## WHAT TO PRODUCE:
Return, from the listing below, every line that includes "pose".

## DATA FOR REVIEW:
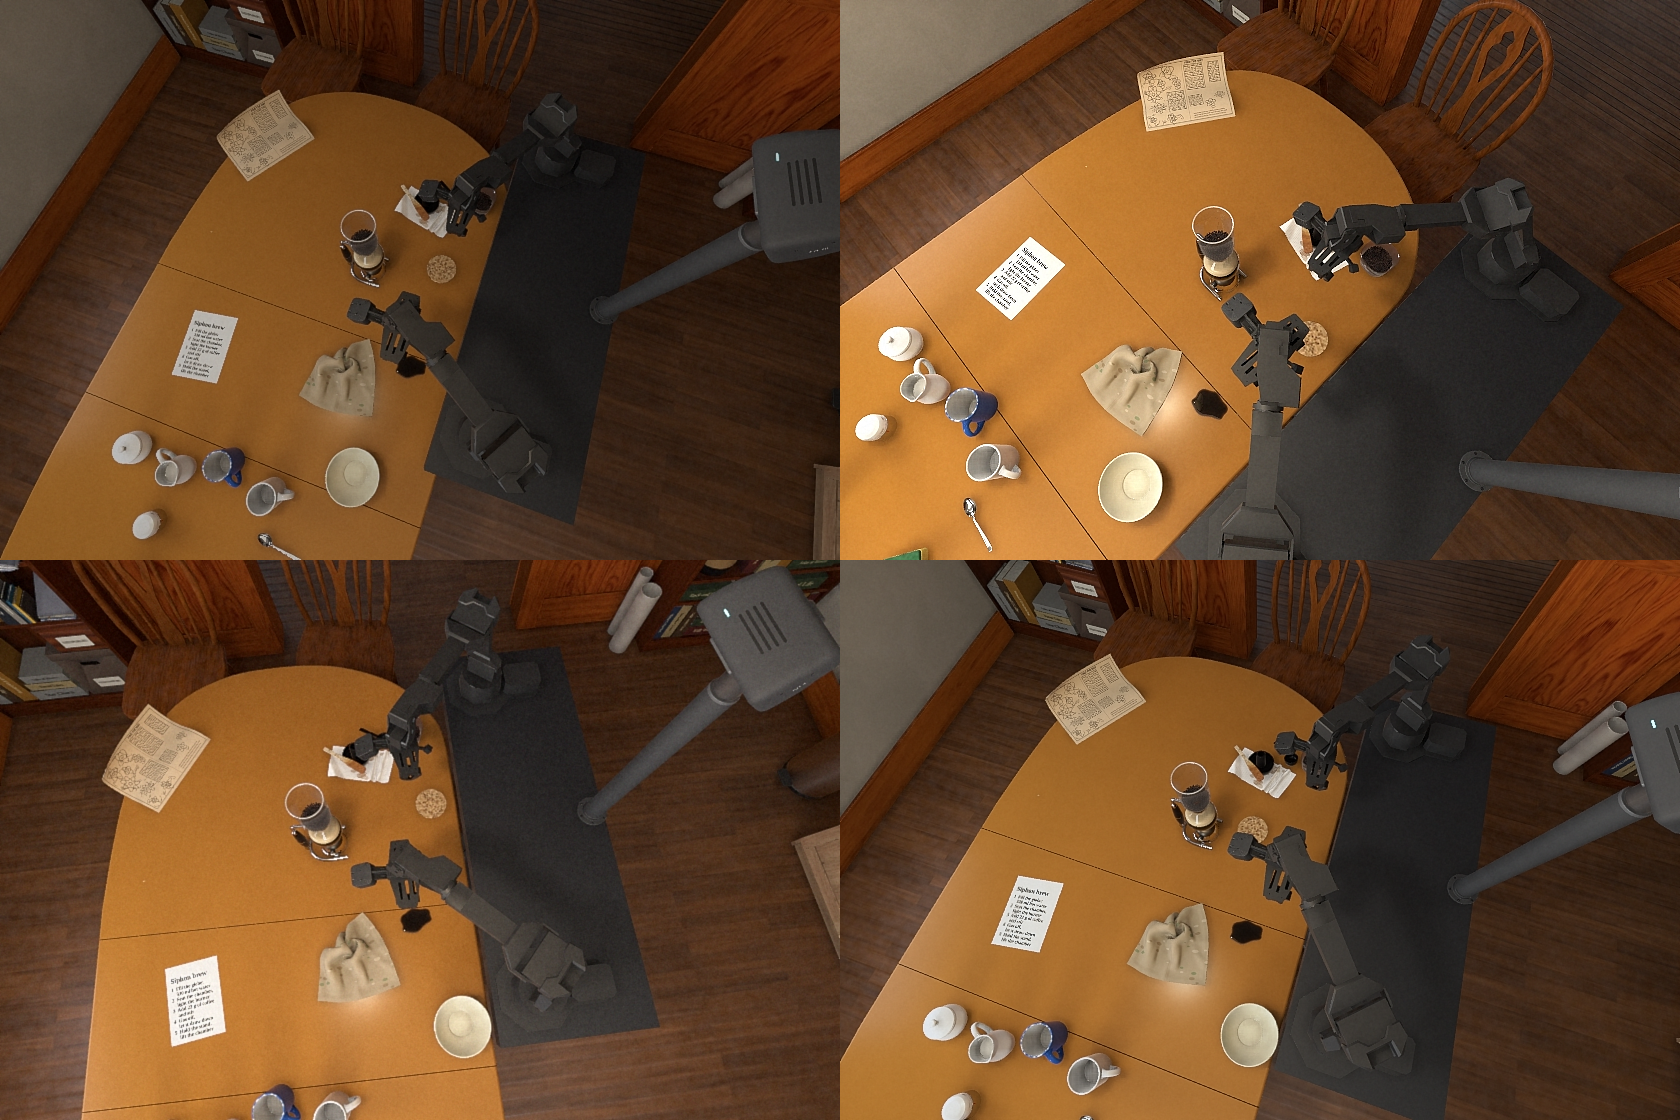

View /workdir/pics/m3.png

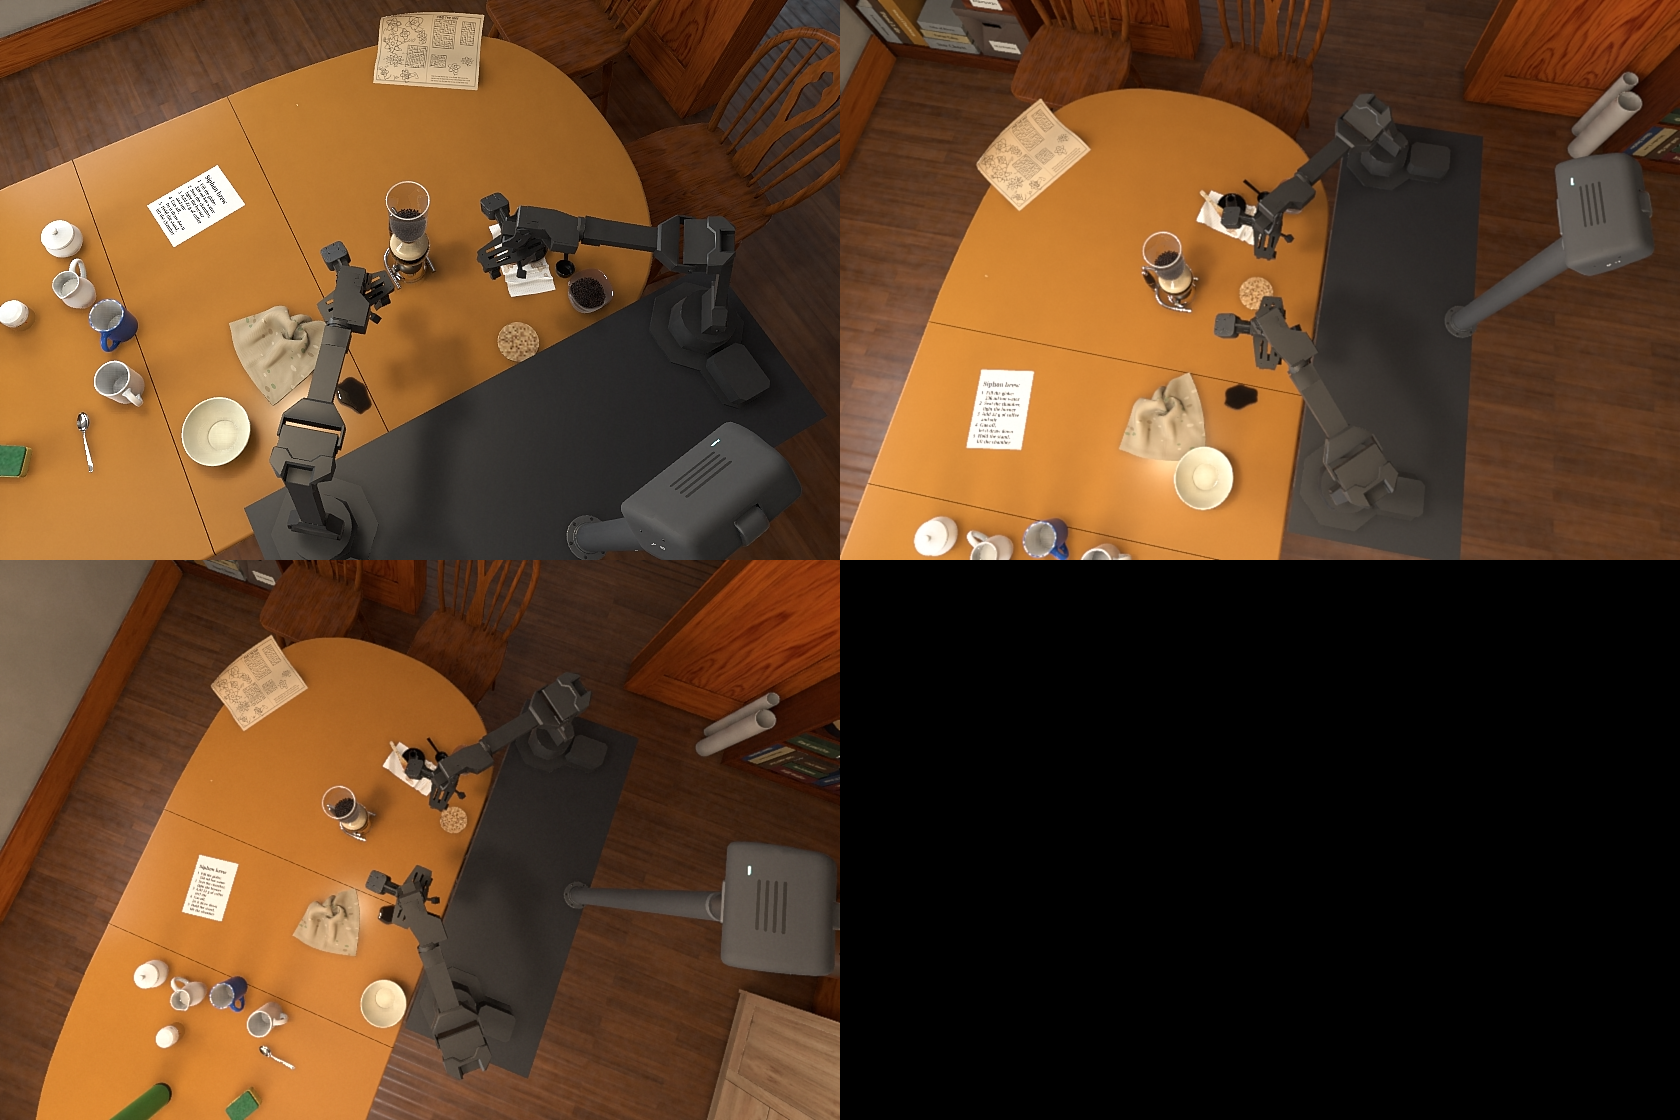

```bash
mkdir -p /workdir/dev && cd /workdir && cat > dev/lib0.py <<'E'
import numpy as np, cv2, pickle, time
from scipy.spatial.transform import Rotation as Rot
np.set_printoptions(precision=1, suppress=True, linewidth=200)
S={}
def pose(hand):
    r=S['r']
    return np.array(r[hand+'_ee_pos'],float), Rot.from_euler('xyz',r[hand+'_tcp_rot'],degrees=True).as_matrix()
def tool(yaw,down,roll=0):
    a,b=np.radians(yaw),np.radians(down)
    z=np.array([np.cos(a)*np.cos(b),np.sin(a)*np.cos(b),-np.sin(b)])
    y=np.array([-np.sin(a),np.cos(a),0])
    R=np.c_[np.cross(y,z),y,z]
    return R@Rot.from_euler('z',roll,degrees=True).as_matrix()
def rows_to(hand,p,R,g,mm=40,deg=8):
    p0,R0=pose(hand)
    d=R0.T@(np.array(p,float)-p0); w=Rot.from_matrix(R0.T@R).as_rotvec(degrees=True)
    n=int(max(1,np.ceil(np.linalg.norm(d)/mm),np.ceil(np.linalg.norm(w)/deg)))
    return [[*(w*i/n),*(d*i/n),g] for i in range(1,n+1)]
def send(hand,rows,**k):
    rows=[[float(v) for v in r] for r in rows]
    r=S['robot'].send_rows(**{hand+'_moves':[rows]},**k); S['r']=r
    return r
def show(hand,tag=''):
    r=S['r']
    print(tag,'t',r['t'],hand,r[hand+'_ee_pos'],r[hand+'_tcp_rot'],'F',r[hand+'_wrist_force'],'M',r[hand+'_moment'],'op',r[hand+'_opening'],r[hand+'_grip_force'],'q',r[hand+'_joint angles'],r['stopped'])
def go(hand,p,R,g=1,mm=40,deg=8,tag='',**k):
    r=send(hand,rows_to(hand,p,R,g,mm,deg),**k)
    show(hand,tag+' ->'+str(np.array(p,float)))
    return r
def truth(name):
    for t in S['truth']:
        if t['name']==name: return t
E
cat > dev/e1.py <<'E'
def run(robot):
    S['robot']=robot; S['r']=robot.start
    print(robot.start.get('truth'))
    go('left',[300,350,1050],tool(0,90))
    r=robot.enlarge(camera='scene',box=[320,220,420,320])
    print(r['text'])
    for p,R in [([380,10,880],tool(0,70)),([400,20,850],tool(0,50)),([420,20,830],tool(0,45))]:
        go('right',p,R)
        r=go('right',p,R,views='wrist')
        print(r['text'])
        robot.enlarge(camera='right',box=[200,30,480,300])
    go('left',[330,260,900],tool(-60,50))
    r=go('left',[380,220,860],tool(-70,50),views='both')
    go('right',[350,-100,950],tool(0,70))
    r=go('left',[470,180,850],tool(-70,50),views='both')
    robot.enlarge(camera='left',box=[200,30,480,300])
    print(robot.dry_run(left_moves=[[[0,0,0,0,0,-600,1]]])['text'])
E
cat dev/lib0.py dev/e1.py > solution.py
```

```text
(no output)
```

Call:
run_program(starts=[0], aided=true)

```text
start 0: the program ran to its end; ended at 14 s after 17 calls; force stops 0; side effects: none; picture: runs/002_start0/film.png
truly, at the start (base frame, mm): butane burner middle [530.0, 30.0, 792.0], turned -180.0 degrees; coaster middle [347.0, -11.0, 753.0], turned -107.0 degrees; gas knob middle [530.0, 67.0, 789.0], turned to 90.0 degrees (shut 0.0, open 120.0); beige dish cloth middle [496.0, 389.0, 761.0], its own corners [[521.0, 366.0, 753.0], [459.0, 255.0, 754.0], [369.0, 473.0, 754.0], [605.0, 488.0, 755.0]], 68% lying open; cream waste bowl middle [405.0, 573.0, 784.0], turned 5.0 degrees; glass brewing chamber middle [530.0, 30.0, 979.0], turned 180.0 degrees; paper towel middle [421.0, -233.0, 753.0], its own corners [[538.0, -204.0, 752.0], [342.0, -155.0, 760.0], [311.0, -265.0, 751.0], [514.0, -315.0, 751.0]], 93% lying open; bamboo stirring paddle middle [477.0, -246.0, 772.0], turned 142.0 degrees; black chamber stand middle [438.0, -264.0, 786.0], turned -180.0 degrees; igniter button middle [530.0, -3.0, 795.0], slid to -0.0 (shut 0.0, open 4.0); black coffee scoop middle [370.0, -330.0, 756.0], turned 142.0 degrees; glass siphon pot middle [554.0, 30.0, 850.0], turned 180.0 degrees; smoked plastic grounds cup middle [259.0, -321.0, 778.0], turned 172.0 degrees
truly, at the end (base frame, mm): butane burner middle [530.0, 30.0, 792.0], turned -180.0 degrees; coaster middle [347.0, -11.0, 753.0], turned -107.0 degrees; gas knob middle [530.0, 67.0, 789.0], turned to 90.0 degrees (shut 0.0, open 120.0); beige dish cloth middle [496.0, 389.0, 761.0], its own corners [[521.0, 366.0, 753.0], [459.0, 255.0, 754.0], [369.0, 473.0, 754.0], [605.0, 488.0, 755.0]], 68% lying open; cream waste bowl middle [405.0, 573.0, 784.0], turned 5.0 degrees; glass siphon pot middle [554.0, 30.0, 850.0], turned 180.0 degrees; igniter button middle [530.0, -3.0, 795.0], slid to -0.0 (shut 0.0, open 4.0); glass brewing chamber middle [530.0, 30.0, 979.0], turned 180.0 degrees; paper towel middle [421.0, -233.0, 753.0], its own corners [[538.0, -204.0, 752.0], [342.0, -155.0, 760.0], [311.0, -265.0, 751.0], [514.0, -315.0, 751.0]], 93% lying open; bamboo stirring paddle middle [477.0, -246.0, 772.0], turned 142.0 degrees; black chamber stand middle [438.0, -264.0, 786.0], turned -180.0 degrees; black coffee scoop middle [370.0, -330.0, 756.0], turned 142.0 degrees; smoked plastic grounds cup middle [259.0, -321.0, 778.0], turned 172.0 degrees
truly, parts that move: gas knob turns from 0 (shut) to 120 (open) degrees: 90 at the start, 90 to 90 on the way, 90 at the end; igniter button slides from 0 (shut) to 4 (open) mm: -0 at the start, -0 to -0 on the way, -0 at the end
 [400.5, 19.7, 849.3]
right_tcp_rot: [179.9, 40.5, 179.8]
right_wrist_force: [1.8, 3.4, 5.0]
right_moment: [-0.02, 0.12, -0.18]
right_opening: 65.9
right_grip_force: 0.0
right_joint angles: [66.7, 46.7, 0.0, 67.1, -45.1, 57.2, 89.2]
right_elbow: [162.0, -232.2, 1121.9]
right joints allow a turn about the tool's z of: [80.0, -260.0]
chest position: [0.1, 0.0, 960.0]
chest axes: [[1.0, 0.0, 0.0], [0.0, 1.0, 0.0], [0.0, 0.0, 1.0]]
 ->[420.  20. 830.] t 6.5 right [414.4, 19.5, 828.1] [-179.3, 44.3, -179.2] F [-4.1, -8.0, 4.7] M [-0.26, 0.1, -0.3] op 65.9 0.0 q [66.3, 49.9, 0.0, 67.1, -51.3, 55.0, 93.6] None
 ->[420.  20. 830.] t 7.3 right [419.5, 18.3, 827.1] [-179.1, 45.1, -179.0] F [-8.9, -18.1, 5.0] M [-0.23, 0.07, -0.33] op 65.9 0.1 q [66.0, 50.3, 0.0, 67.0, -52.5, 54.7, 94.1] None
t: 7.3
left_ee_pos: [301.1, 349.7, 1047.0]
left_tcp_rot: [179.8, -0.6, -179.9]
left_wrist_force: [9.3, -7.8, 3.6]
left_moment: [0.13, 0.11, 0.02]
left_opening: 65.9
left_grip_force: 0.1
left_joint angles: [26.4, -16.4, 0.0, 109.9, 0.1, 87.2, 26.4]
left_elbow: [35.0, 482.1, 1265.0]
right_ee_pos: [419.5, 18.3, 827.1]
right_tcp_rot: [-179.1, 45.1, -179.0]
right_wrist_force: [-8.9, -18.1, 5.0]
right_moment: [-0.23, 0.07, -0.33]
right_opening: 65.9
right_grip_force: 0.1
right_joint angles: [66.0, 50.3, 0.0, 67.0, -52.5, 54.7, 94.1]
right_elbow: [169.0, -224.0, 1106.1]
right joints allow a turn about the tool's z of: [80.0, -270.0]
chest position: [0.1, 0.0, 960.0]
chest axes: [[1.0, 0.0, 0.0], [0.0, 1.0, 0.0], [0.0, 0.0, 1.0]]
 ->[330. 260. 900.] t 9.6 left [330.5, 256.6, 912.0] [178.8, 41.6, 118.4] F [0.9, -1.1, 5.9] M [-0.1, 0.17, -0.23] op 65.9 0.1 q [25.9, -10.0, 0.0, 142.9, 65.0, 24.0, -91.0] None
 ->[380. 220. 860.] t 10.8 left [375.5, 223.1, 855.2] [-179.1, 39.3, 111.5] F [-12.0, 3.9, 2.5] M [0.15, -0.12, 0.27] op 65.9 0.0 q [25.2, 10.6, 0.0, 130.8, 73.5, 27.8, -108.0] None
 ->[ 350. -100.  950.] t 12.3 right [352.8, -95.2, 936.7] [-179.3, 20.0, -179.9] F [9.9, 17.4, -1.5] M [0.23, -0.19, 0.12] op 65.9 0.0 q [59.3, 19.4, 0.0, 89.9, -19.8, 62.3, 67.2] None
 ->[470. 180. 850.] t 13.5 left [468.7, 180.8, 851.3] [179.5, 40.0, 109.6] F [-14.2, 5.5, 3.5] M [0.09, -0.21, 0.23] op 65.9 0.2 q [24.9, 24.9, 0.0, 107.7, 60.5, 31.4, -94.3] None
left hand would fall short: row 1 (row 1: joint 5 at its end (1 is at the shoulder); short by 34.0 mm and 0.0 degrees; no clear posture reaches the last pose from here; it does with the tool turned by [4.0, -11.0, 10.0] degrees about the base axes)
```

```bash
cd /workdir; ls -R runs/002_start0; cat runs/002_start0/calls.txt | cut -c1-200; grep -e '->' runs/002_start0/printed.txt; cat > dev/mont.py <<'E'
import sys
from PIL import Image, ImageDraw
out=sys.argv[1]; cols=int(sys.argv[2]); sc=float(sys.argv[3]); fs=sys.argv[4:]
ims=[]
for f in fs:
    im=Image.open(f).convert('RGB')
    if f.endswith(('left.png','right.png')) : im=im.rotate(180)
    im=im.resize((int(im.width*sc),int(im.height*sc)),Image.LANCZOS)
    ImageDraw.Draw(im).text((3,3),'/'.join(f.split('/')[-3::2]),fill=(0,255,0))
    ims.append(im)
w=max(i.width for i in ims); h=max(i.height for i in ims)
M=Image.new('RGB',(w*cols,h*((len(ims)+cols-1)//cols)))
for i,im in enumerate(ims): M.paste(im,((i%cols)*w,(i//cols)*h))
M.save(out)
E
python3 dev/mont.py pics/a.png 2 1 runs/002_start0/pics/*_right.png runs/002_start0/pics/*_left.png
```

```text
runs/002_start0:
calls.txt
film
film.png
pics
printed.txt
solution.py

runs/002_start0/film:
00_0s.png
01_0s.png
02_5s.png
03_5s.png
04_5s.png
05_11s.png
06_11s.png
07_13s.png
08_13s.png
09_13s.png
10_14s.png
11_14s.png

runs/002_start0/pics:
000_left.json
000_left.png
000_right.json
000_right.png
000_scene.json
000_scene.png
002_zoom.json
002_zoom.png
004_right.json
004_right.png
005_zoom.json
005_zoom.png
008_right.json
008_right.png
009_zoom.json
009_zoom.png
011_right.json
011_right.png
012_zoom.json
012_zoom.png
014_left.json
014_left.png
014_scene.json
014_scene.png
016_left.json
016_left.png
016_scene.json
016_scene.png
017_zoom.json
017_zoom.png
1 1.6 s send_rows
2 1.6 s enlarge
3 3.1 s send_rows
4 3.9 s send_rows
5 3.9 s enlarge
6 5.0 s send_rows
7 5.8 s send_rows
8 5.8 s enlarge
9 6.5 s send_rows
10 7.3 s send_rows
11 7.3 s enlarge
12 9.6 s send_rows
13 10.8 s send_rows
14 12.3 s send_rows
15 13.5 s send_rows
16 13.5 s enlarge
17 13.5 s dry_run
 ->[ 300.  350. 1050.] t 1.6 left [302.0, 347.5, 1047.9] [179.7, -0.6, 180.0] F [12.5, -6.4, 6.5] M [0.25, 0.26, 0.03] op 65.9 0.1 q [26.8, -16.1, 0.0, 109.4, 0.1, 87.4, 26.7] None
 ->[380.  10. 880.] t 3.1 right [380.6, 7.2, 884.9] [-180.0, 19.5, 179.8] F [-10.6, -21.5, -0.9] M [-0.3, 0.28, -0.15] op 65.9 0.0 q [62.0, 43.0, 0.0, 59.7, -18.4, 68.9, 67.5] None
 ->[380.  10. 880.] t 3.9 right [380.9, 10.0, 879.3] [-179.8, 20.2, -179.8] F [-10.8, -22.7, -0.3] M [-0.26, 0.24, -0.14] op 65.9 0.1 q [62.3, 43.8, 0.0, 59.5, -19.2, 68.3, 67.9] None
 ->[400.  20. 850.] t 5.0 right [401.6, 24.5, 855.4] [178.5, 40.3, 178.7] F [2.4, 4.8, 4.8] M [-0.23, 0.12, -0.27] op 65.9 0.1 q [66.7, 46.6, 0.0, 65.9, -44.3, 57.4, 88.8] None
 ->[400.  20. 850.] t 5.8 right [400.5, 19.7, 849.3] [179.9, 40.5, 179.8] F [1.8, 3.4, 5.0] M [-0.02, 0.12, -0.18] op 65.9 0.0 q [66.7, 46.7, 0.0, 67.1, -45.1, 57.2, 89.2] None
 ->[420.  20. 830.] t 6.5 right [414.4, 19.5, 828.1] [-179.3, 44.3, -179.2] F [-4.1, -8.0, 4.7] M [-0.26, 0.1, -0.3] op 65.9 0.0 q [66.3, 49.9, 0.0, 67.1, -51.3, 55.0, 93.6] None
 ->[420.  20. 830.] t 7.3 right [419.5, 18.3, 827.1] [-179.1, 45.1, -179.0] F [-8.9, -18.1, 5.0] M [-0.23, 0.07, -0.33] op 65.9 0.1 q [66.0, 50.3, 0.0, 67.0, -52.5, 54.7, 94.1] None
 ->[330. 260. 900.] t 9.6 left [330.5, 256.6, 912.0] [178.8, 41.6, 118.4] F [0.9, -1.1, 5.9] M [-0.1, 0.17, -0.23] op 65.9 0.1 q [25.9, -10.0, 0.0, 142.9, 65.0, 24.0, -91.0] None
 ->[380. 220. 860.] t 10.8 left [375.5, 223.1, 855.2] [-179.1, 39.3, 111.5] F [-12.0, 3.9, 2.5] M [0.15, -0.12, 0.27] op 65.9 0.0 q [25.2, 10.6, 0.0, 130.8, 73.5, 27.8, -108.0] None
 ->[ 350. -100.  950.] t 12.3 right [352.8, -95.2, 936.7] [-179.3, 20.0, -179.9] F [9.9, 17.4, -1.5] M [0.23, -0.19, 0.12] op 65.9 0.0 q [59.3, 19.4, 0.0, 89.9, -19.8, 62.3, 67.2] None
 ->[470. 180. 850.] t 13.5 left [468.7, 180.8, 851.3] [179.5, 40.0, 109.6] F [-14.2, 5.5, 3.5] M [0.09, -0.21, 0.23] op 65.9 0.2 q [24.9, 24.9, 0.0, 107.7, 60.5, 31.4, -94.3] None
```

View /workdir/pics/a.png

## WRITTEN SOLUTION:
def pose(hand):
    p0,R0=pose(hand)
left hand would fall short: row 1 (row 1: joint 5 at its end (1 is at the shoulder); short by 34.0 mm and 0.0 degrees; no clear posture reaches the last pose from here; it does with the tool turned by [4.0, -11.0, 10.0] degrees about the base axes)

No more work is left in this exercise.